Yeah I was worried about this as well. But, as long as the user hasn't meddled with the legend packing (I'm not sure if anyone does, because it would mean drawing up their own ax.legend() function essentially) this should work.

unfortunately, is that it's not robust to multiple calls to legend()

Yep. Maybe we could expose the centering function to users and they could use it if needed? Definitely not an ideal way of setting it up though. I did come up with a more robust solution, but it involves monkey patching the legend handlers which I'm not too keen on. I'll post it here so you want to take a look at it.
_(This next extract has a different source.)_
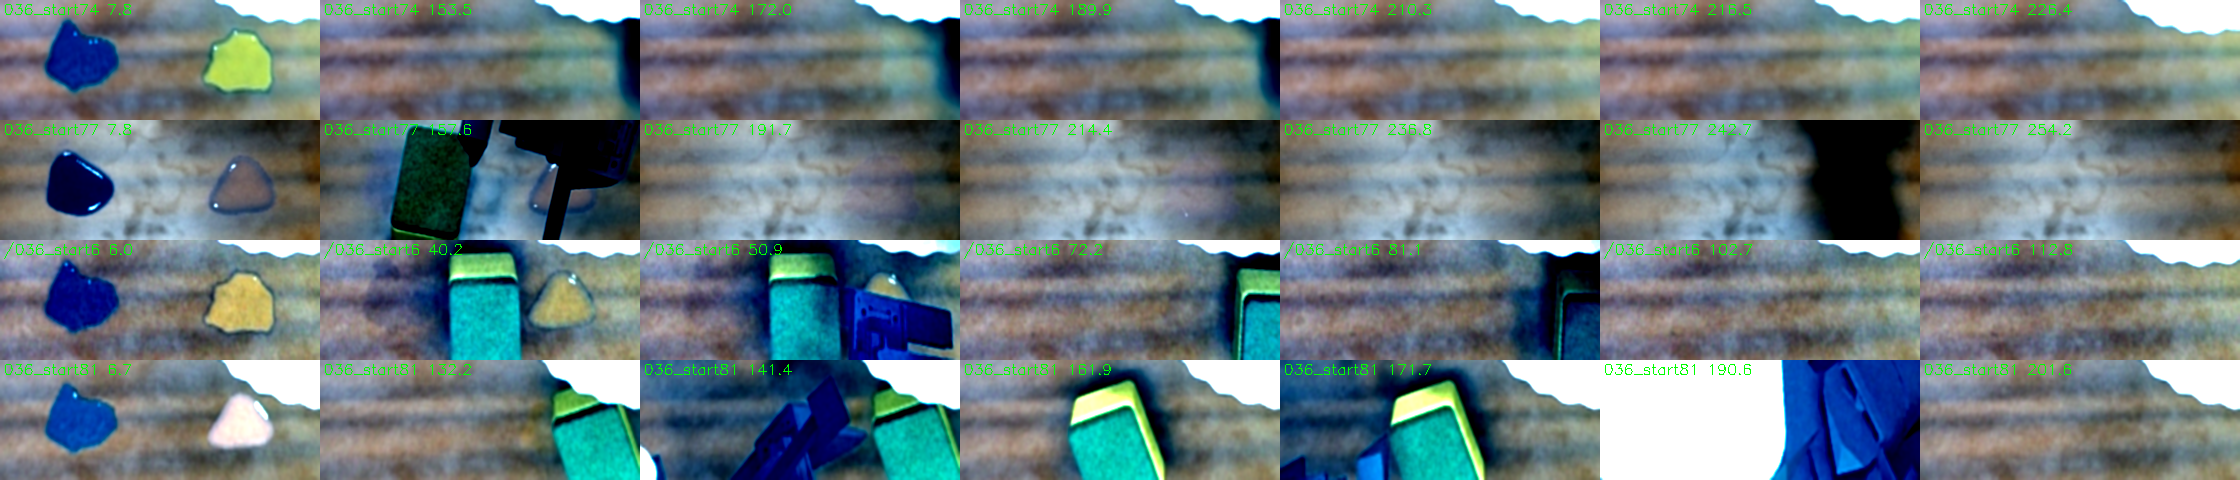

import matplotlib.pyplot as plt
from matplotlib.legend_handler import HandlerPathCollection
from matplotlib.legend import Legend
import functools

def subtitle_decorator(handler):
    @functools.wraps(handler)
    def wrapper(legend, orig_handle, fontsize, handlebox):
        handle_marker = handler(legend, orig_handle, fontsize, handlebox)
        if handle_marker.get_alpha() == 0:
            handlebox.set_visible(False)
    return wrapper

def mpl_patch_default_handler_map():
    
    #Adds our decorator to all legend handler functions
    for handler in Legend.get_default_handler_map().values():
        handler.legend_artist = subtitle_decorator(handler.legend_artist)
    
    f, ax = plt.subplots()
    
    h1 = ax.scatter([], [], alpha=0, label="Title 1")
    h2 = ax.scatter([], [], label="level 1")
    h3 = ax.scatter([], [], label="level 2")
    h4 = ax.scatter([], [], alpha=0, label="Title 2")
    h5 = ax.scatter([], [], label="level 1")
    
    ax.set_title("Ex2. set width of draw area to 0\nleft adjusts the text")
    ax_legend = ax.legend(loc="upper left")
    fig_legend = f.legend()
    plt.show()

mpl_patch_default_handler_map()

figure_1

But as you'll notice, we're gaining robustness at the cost of mucking around with matplotlib's internals which will cause the unintended side effect of users wondering why all of their markers with alpha=0 are left justifying their associated text in the legend.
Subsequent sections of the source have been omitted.